Any conversations with players would need approval from the Major League Baseball Players Association. When the league investigated the Red Sox in 2017 for the illegal use of an Apple Watch, the union participated in interviews with the players.

The penalties for illegal activity are determined by commissioner Rob Manfred, though if the league can prove wrongdoing, the severity could be unlike anything seen in the sport's recent history, sources said.

The heaviest penalty assessed to a team during Manfred's tenure was a $2 million fine and the forfeiture of two top draft picks by the St. Louis Cardinals in January 2017 for a scheme in which they stole scouting information from the Astros' computerized database. The Cardinals' scouting director, Chris Correa, was banned for life from the sport and went to prison. Former Atlanta Braves general manager John Coppolella was banned 10 months later for lying about the team's circumvention of international signing rules. The Red Sox in 2016 were barred from signing international players for a year after running afoul of the signing-bonus statutes.

Before the 2019 season, MLB instituted new rules to clamp down on illegal sign stealing. Unsanctioned cameras between the foul poles were outlawed, an eight-second delay on in-house camera feeds was mandated and an official sat in replay rooms off the dugout to monitor teams to try to prevent cheating.

The allegations against the Astros are the first to include on-the-record comments outlining a purported scheme. "That's not playing the game the right way," Fiers told The Athletic.

Fiers described a scenario in which the Astros received the feed near the dugout, decoded the sign flashed by the catcher and, if the sign was for an off-speed pitch, hit a trash can to signal to the hitter that it wasn't a fastball, according to Fiers.

Though the theft of signs is an avowed part of baseball, the game's unwritten rules long have limited it to players at second base picking the sign and signaling hitters through slight, prescribed movements.
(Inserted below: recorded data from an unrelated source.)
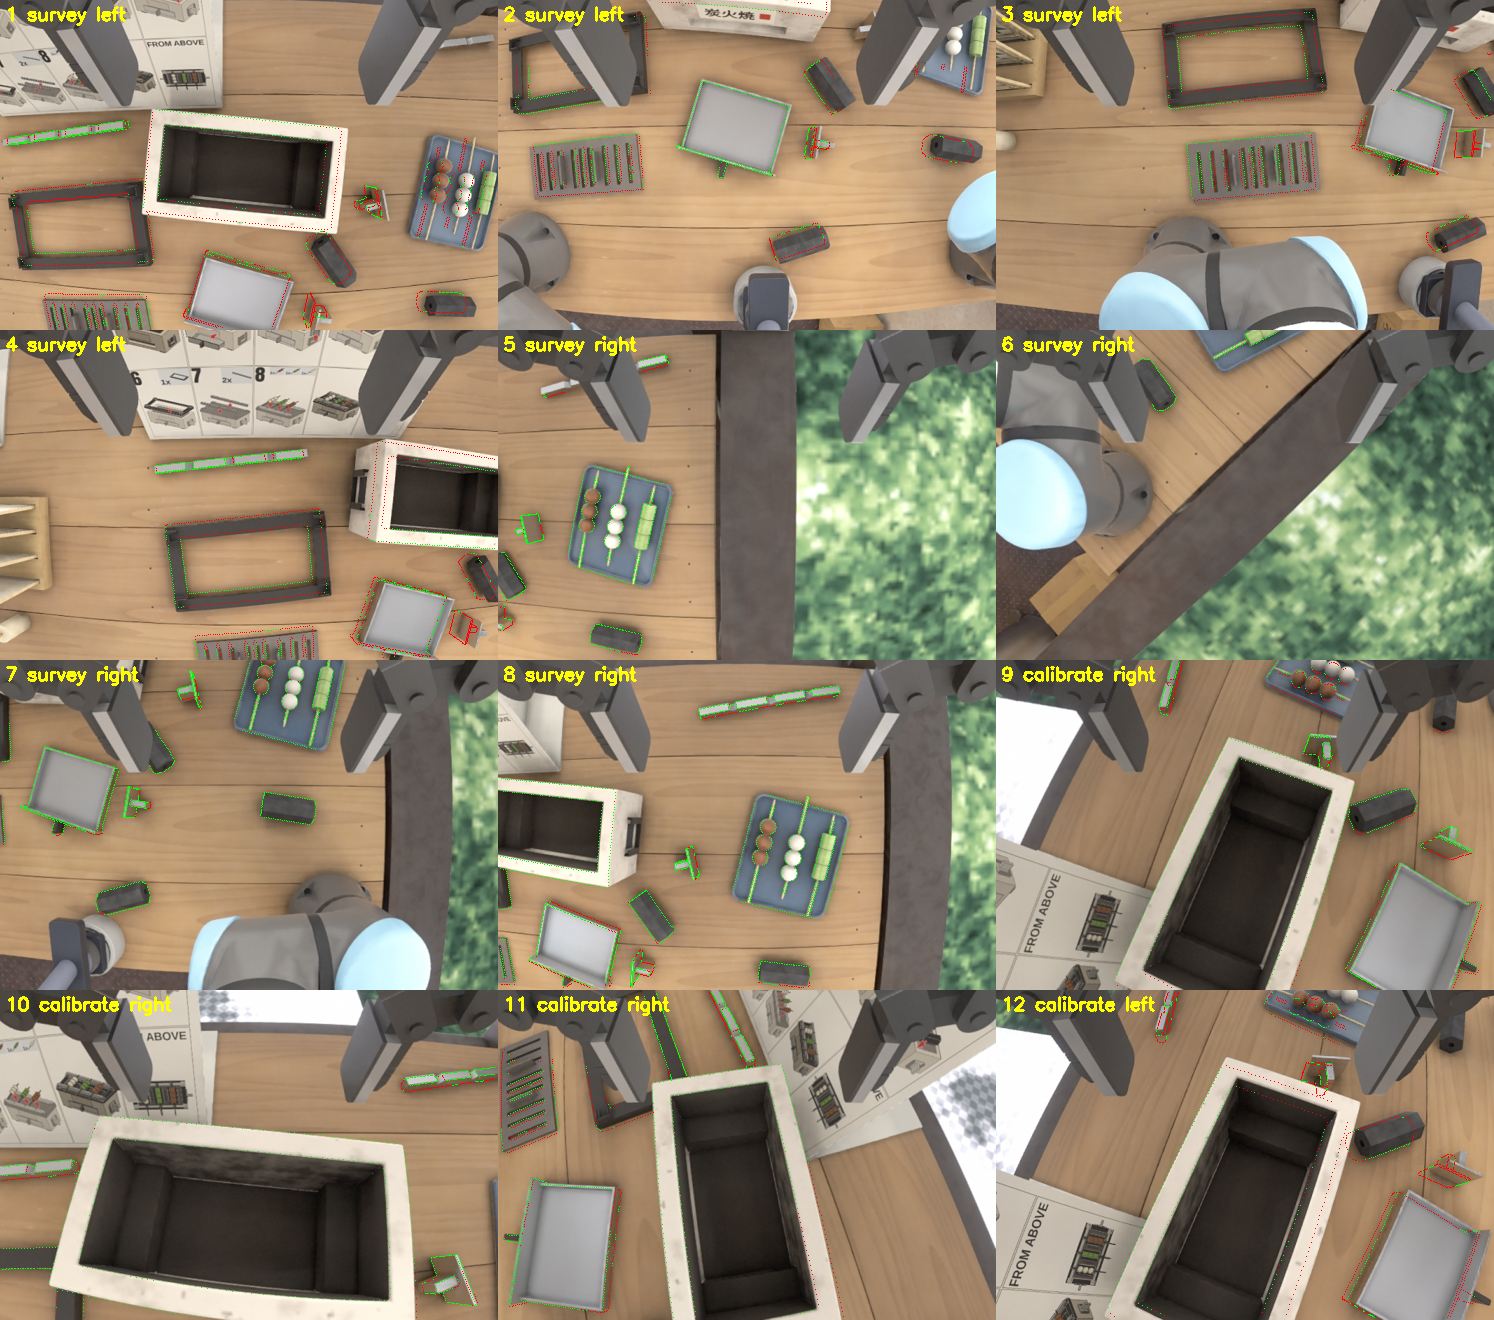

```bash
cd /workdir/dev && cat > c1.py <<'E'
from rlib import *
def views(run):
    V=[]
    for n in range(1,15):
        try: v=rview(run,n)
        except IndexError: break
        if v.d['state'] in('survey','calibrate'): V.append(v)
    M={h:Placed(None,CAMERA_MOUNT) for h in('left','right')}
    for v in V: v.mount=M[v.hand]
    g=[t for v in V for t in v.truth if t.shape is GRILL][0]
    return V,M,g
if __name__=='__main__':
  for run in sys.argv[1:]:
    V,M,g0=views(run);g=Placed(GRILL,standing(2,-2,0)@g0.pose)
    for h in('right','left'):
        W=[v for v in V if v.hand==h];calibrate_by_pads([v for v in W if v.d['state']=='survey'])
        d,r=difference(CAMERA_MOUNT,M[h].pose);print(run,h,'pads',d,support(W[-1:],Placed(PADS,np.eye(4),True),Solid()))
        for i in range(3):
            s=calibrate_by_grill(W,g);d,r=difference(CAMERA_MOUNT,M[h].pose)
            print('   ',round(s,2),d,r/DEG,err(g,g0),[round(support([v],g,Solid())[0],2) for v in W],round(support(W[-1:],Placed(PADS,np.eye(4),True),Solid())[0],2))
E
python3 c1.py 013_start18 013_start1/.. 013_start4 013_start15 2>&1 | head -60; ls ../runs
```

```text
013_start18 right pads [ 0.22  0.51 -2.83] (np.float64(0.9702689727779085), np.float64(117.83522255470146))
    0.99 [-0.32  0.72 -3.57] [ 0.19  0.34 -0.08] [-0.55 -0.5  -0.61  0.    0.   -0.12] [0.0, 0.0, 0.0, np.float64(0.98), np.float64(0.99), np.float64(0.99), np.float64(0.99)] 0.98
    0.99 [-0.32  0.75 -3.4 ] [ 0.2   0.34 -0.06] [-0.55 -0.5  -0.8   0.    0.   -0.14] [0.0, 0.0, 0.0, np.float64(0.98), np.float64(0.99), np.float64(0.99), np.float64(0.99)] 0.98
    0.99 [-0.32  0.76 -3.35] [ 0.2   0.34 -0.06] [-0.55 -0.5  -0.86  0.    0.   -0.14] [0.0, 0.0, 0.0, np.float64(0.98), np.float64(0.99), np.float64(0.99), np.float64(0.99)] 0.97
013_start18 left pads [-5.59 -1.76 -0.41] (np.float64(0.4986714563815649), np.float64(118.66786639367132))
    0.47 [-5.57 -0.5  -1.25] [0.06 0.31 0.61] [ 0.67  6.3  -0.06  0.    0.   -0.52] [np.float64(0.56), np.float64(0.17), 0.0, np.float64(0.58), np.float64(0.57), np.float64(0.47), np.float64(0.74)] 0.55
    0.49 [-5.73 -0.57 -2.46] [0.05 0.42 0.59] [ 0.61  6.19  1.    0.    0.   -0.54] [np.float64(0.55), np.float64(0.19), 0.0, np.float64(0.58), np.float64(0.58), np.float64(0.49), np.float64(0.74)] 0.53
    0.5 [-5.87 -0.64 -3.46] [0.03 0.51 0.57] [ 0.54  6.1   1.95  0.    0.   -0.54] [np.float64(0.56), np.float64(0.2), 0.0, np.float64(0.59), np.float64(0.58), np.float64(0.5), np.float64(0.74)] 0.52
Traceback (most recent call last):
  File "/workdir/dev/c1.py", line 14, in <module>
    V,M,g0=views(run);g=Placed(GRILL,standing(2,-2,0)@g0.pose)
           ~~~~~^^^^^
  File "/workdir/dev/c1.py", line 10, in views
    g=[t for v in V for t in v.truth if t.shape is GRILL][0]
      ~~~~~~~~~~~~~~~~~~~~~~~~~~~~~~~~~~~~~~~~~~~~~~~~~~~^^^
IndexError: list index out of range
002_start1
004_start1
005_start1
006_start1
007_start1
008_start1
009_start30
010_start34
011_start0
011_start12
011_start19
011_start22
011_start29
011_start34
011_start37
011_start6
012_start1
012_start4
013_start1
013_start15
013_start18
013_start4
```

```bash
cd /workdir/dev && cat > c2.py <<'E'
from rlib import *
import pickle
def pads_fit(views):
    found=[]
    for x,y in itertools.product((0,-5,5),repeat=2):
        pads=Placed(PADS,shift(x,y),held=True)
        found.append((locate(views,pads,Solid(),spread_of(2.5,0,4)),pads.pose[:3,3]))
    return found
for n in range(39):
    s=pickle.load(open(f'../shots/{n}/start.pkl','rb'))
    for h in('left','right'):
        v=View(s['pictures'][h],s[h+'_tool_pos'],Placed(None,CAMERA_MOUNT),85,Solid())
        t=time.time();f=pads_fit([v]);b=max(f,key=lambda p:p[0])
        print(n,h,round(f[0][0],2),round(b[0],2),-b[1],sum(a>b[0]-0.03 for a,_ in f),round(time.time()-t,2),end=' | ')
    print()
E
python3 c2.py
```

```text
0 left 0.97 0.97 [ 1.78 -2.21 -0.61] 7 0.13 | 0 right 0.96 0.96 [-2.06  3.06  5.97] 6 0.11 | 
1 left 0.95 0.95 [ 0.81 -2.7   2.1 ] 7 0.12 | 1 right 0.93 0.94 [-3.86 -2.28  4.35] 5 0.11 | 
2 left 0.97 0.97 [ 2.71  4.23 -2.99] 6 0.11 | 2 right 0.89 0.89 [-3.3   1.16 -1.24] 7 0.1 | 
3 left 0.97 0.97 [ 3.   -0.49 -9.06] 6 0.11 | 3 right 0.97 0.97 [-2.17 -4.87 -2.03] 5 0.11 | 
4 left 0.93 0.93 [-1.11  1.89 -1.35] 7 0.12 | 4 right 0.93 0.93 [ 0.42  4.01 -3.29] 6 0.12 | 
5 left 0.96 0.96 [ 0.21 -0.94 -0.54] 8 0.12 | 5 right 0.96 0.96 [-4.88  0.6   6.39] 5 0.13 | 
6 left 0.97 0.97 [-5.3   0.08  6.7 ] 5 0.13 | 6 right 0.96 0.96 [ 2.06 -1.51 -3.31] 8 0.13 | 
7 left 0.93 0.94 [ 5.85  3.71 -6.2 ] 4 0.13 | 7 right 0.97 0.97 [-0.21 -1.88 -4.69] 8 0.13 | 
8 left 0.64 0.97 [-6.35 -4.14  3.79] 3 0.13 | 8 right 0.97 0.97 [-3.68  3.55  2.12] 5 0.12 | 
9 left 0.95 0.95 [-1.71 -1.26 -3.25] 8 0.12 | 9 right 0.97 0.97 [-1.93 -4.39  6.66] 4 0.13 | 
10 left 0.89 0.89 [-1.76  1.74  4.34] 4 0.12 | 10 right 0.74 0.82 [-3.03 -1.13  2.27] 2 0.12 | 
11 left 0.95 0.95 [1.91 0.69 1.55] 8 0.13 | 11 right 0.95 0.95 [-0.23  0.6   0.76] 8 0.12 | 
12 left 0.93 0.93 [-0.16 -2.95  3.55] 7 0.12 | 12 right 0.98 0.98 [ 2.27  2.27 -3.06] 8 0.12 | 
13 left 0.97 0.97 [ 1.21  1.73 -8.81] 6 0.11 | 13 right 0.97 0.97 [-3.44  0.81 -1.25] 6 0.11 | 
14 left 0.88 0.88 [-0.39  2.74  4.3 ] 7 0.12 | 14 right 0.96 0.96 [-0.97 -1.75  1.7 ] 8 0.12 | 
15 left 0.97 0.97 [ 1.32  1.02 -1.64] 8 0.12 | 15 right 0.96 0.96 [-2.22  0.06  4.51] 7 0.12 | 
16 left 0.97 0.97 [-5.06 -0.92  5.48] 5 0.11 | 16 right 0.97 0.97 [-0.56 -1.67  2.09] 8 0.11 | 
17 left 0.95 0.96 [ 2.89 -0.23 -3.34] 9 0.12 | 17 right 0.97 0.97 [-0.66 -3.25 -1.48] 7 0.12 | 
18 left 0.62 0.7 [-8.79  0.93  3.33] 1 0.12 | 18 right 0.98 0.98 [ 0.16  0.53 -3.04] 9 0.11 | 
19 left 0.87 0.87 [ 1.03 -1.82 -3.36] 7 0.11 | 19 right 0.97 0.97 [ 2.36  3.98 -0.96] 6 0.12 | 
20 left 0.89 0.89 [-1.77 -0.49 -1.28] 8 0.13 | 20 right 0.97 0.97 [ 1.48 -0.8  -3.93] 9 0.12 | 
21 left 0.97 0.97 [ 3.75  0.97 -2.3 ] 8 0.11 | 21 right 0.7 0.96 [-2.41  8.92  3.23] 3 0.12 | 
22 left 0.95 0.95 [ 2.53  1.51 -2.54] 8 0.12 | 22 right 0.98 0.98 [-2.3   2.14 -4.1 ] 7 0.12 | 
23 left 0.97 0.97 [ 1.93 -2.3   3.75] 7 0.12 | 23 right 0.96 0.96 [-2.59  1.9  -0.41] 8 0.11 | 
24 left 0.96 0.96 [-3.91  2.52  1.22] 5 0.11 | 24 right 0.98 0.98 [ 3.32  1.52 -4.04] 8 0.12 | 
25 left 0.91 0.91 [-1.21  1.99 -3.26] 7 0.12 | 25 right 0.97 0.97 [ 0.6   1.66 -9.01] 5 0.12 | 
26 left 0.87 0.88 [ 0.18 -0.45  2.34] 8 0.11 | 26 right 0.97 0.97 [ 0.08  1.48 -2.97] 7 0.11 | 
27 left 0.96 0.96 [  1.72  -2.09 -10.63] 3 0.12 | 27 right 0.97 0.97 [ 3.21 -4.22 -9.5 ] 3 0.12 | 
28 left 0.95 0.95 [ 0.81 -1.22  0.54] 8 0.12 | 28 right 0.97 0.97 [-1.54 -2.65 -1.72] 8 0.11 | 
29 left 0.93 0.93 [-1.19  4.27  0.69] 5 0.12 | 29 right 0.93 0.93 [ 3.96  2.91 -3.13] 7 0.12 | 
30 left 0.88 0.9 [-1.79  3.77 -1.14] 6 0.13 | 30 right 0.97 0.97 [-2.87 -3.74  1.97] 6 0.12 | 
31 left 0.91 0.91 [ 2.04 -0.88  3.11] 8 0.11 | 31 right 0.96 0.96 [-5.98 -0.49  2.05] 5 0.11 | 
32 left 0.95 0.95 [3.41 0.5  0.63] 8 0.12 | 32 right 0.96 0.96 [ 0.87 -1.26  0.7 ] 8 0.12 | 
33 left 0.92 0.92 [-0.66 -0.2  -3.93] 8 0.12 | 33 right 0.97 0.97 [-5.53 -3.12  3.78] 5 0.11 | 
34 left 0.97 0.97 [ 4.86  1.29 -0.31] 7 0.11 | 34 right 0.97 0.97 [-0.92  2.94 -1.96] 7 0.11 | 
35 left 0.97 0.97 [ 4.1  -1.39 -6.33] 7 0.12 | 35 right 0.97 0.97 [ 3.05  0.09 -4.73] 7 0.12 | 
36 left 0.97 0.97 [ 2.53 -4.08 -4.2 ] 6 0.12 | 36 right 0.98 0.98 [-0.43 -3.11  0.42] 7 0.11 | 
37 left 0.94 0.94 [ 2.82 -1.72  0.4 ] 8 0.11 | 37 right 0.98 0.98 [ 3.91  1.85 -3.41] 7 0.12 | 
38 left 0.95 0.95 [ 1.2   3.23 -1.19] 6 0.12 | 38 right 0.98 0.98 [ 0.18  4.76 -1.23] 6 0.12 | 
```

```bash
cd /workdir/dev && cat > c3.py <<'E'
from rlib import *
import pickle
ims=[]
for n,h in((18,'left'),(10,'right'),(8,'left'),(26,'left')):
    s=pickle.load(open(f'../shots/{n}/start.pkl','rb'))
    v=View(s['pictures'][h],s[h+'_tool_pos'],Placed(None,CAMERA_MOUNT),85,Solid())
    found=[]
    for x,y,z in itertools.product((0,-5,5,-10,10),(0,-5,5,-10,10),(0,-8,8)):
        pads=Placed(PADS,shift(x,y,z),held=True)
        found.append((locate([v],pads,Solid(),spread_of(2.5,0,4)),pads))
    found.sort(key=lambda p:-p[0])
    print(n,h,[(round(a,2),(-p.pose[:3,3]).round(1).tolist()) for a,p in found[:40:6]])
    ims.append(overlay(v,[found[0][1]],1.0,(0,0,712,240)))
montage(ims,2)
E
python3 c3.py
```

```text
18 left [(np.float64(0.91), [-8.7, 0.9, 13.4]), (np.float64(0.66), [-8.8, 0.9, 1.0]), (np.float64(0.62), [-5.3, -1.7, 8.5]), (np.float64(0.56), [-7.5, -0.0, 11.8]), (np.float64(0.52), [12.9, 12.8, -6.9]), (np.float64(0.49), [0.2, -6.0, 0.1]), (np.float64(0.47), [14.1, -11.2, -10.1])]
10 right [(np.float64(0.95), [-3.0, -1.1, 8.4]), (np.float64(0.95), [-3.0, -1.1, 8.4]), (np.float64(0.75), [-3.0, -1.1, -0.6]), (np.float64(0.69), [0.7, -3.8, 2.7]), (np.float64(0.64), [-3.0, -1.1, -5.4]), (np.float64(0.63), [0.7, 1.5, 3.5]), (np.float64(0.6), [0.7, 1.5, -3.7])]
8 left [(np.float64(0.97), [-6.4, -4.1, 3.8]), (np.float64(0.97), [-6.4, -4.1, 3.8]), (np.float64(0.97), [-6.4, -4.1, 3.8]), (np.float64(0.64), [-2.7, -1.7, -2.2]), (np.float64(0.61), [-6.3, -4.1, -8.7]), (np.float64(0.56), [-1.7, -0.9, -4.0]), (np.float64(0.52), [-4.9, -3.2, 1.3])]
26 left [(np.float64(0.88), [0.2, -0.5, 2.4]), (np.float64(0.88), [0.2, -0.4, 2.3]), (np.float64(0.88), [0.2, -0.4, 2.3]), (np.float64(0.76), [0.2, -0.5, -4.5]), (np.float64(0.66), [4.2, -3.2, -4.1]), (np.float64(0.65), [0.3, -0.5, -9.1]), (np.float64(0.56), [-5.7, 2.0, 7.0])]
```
The use of technology is widely considered beyond the pale and has left the sport facing questions that, if evidence corroborates Fiers' accusations and exposes wrongdoing beyond that, could strike at the heart of the sport's integrity.

"I'm not aware of that camera," Beltran, who was hired by the Mets less than two weeks ago, told the New York Post in a text message Wednesday. "We were studying the opposite team every day."

During the 2019 American League Championship Series, after the New York Yankees called the league to report whistling from the Astros' dugout during Game 1, Hinch denied any wrongdoing.

When asked about the Astros on Wednesday, Dodgers president Andrew Friedman, whose team lost to Houston over seven games in the 2017 World Series and to Boston in five in 2018, declined to talk about specific allegations, fearing they would sound like "sour grapes."